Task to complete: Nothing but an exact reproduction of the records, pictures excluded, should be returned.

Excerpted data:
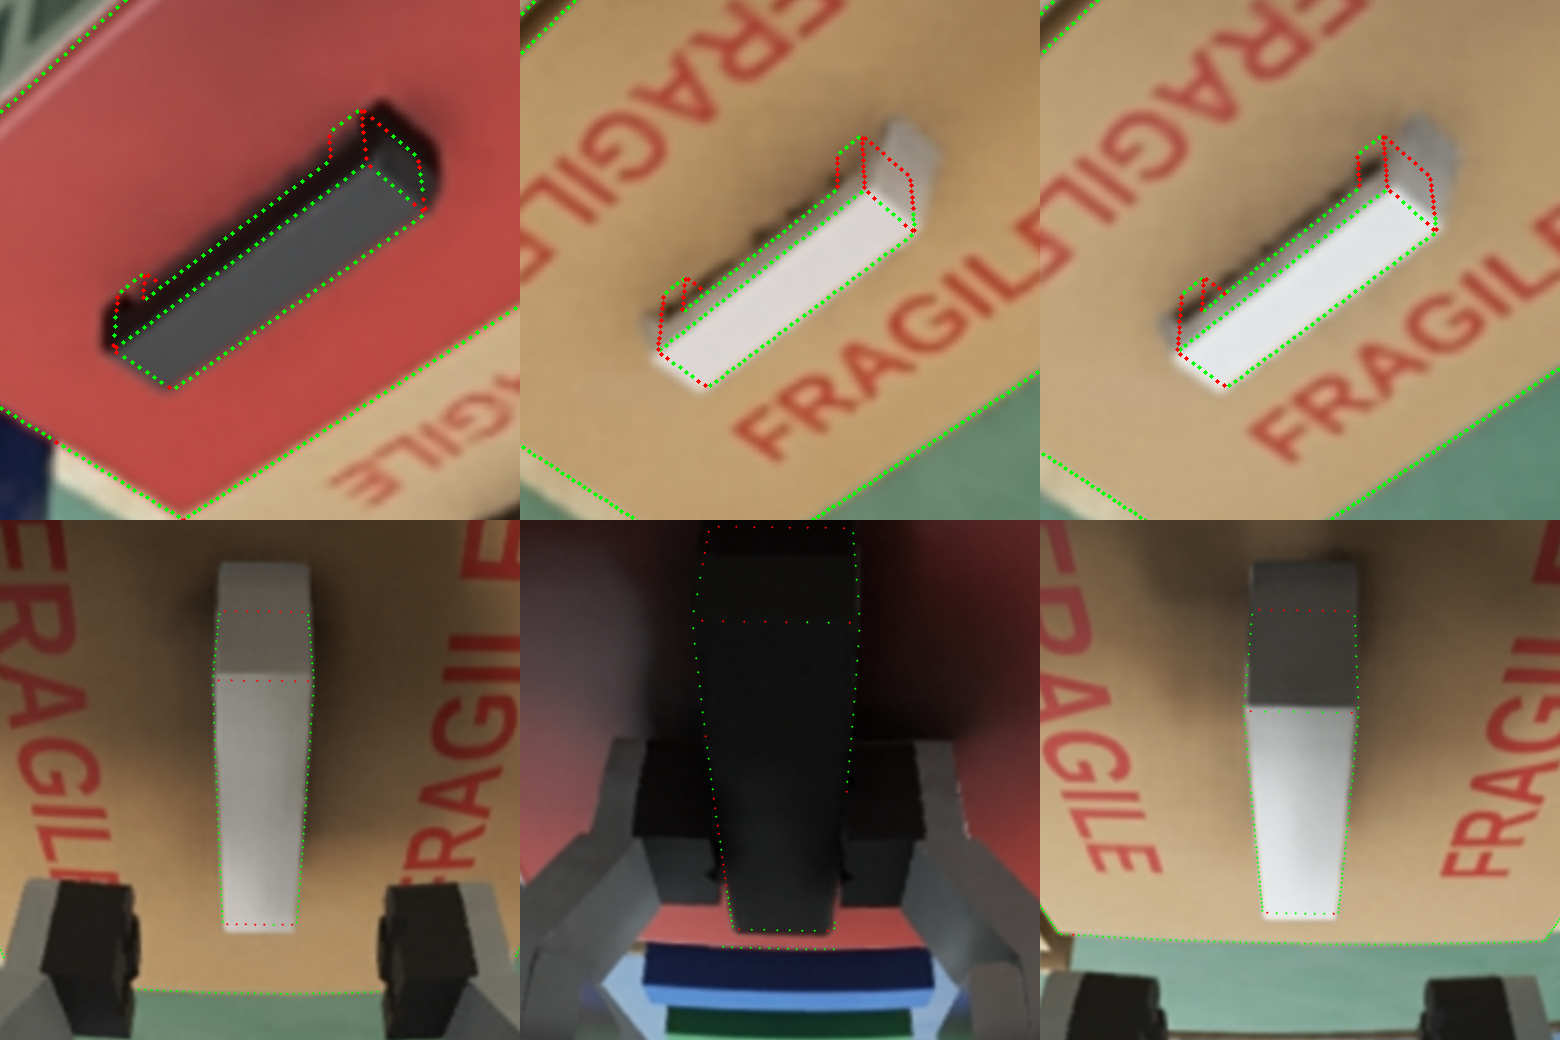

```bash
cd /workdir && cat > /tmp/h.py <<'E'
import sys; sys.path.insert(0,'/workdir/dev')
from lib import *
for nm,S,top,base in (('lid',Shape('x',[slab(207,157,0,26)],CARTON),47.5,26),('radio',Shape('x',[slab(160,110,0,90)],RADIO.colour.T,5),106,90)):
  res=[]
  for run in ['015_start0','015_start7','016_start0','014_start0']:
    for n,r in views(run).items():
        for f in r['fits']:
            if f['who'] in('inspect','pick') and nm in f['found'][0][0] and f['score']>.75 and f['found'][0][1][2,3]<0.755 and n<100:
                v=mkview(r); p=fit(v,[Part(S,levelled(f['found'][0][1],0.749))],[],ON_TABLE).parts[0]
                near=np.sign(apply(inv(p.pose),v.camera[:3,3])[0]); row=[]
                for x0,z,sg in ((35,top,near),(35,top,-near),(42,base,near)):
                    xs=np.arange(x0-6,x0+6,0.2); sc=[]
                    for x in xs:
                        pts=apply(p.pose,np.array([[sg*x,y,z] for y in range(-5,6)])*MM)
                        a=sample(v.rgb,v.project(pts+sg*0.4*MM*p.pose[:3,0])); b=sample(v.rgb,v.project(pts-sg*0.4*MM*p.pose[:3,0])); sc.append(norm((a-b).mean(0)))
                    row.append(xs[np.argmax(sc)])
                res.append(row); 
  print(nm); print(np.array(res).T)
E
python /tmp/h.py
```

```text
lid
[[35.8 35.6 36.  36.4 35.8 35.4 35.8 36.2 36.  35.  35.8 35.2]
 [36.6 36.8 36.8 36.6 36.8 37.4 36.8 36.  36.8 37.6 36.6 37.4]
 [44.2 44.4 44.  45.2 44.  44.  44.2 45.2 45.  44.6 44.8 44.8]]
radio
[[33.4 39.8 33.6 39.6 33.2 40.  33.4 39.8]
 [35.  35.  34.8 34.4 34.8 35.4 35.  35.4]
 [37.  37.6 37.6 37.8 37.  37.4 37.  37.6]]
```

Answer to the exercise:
```bash
cd /workdir && cat > /tmp/h.py <<'E'
import sys; sys.path.insert(0,'/workdir/dev')
from lib import *
for nm,S,top,base in (('lid',Shape('x',[slab(207,157,0,26)],CARTON),47.5,26),('radio',Shape('x',[slab(160,110,0,90)],RADIO.colour.T,5),106,90)):
  res=[]
  for run in ['015_start0','015_start7','016_start0','014_start0']:
    for n,r in views(run).items():
        for f in r['fits']:
            if f['who'] in('inspect','pick') and nm in f['found'][0][0] and f['score']>.75 and f['found'][0][1][2,3]<0.755 and n<100:
                v=mkview(r); p=fit(v,[Part(S,levelled(f['found'][0][1],0.749))],[],ON_TABLE).parts[0]
                near=np.sign(apply(inv(p.pose),v.camera[:3,3])[0]); row=[]
                for x0,z,sg in ((35,top,near),(35,top,-near),(42,base,near)):
                    xs=np.arange(x0-6,x0+6,0.2); sc=[]
                    for x in xs:
                        pts=apply(p.pose,np.array([[sg*x,y,z] for y in range(-5,6)])*MM)
                        a=sample(v.rgb,v.project(pts+sg*0.4*MM*p.pose[:3,0])); b=sample(v.rgb,v.project(pts-sg*0.4*MM*p.pose[:3,0])); sc.append(norm((a-b).mean(0)))
                    row.append(xs[np.argmax(sc)])
                res.append(row); 
  print(nm); print(np.array(res).T)
E
python /tmp/h.py
```

```text
lid
[[35.8 35.6 36.  36.4 35.8 35.4 35.8 36.2 36.  35.  35.8 35.2]
 [36.6 36.8 36.8 36.6 36.8 37.4 36.8 36.  36.8 37.6 36.6 37.4]
 [44.2 44.4 44.  45.2 44.  44.  44.2 45.2 45.  44.6 44.8 44.8]]
radio
[[33.4 39.8 33.6 39.6 33.2 40.  33.4 39.8]
 [35.  35.  34.8 34.4 34.8 35.4 35.  35.4]
 [37.  37.6 37.6 37.8 37.  37.4 37.  37.6]]
```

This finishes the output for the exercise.